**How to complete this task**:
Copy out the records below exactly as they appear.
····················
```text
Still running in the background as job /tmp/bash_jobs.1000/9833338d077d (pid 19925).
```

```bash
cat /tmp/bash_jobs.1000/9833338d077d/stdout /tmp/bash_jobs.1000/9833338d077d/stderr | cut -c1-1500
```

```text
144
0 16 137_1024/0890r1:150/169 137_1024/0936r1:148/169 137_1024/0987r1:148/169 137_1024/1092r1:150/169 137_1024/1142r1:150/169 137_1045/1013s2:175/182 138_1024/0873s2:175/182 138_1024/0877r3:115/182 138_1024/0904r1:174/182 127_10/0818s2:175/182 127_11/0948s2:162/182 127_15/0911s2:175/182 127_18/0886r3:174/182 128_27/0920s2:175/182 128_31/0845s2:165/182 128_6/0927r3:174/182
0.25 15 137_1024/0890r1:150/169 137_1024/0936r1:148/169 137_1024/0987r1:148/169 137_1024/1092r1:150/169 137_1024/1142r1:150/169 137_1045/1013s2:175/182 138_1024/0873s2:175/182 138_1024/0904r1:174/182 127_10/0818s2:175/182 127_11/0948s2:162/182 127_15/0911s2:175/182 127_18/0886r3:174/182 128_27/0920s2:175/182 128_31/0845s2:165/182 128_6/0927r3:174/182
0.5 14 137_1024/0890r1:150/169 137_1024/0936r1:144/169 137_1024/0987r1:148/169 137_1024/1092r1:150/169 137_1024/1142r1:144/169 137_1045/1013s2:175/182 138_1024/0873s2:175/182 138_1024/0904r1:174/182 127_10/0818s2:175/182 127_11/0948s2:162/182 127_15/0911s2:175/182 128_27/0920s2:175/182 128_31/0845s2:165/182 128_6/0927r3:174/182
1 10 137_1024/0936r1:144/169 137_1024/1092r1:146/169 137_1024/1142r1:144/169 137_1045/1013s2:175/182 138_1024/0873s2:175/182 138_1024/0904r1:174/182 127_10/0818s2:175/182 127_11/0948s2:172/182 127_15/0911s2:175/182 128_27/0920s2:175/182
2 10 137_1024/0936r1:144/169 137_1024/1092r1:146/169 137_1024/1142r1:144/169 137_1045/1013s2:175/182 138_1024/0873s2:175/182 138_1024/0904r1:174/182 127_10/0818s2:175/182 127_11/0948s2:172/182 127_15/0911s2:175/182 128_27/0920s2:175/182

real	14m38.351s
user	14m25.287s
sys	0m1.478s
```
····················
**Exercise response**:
```text
Still running in the background as job /tmp/bash_jobs.1000/9833338d077d (pid 19925).
```

```bash
cat /tmp/bash_jobs.1000/9833338d077d/stdout /tmp/bash_jobs.1000/9833338d077d/stderr | cut -c1-1500
```

```text
144
0 16 137_1024/0890r1:150/169 137_1024/0936r1:148/169 137_1024/0987r1:148/169 137_1024/1092r1:150/169 137_1024/1142r1:150/169 137_1045/1013s2:175/182 138_1024/0873s2:175/182 138_1024/0877r3:115/182 138_1024/0904r1:174/182 127_10/0818s2:175/182 127_11/0948s2:162/182 127_15/0911s2:175/182 127_18/0886r3:174/182 128_27/0920s2:175/182 128_31/0845s2:165/182 128_6/0927r3:174/182
0.25 15 137_1024/0890r1:150/169 137_1024/0936r1:148/169 137_1024/0987r1:148/169 137_1024/1092r1:150/169 137_1024/1142r1:150/169 137_1045/1013s2:175/182 138_1024/0873s2:175/182 138_1024/0904r1:174/182 127_10/0818s2:175/182 127_11/0948s2:162/182 127_15/0911s2:175/182 127_18/0886r3:174/182 128_27/0920s2:175/182 128_31/0845s2:165/182 128_6/0927r3:174/182
0.5 14 137_1024/0890r1:150/169 137_1024/0936r1:144/169 137_1024/0987r1:148/169 137_1024/1092r1:150/169 137_1024/1142r1:144/169 137_1045/1013s2:175/182 138_1024/0873s2:175/182 138_1024/0904r1:174/182 127_10/0818s2:175/182 127_11/0948s2:162/182 127_15/0911s2:175/182 128_27/0920s2:175/182 128_31/0845s2:165/182 128_6/0927r3:174/182
1 10 137_1024/0936r1:144/169 137_1024/1092r1:146/169 137_1024/1142r1:144/169 137_1045/1013s2:175/182 138_1024/0873s2:175/182 138_1024/0904r1:174/182 127_10/0818s2:175/182 127_11/0948s2:172/182 127_15/0911s2:175/182 128_27/0920s2:175/182
2 10 137_1024/0936r1:144/169 137_1024/1092r1:146/169 137_1024/1142r1:144/169 137_1045/1013s2:175/182 138_1024/0873s2:175/182 138_1024/0904r1:174/182 127_10/0818s2:175/182 127_11/0948s2:172/182 127_15/0911s2:175/182 128_27/0920s2:175/182

real	14m38.351s
user	14m25.287s
sys	0m1.478s
```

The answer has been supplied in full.